Когда он покинул деревню, отправившись в 840 году в столицу Византии, ему было двадцать восемь лет. Это был малый высокого роста, со здоровыми мускулами, могучего телосложения. Густые вьющиеся волосы обрамляли его красивое энергичное лицо.
Вот как рисуют летописцы его приход в Константинополь.
Бедно одетый, с котомкой и посохом он вечером в воскресенье вошел в город через Золотые ворота. Усталый, весь в пыли, улегся у входа в церковь св. Диомида и тут же заснул.

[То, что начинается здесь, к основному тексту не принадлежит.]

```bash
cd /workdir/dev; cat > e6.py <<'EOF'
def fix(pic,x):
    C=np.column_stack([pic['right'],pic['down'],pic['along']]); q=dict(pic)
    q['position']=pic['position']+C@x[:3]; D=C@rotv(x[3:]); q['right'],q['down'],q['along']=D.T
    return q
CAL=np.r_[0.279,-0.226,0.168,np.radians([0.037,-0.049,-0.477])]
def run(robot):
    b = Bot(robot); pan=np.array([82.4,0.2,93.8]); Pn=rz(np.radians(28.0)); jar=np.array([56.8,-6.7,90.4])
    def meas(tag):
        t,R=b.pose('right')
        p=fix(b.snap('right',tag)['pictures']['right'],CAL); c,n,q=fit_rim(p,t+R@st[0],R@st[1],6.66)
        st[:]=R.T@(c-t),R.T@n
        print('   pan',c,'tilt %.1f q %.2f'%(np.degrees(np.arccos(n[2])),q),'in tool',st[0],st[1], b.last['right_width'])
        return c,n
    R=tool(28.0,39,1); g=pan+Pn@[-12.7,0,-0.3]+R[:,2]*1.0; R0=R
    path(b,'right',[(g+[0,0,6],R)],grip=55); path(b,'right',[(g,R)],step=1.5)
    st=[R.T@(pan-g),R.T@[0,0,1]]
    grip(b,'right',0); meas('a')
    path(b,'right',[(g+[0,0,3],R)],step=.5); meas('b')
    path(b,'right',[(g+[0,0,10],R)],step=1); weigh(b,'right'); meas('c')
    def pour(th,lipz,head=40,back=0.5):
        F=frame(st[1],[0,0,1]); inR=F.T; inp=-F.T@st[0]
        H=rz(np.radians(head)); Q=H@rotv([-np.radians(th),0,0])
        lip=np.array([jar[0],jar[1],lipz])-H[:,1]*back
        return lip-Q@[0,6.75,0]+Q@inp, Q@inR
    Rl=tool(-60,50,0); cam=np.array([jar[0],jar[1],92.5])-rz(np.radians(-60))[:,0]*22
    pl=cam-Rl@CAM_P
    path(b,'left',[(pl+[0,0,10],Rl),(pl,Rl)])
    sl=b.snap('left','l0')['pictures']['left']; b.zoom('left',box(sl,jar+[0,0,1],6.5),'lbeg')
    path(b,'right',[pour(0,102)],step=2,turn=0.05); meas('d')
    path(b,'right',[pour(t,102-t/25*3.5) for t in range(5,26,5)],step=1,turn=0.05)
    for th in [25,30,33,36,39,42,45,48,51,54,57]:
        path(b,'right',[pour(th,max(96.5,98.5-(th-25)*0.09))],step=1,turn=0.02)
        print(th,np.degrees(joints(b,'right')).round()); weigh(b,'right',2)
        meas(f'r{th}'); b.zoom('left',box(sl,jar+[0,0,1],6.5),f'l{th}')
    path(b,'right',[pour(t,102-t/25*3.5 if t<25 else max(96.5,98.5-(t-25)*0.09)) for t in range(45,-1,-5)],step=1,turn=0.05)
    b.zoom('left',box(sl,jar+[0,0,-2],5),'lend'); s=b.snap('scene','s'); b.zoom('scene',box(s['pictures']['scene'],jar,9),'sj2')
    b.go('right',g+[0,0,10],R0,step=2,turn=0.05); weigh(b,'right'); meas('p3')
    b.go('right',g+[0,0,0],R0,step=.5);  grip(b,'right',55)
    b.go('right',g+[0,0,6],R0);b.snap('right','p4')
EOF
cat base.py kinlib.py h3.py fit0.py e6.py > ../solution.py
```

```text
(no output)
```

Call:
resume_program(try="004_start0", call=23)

Игумен ближайшего монастыря среди ночи, внезапно проснувшись, услышал голос:
— Встань и поди отвори двери императору.
Игумен вышел наружу. Никого, кроме оборванца, спящего у входа в церковь, не нашел и лег спать.
И опять он услышал тот же голос, повторивший те же слова.
Раздосадованный игумен снова выходит наружу и снова никого, кроме этого нищего на паперти, не видит.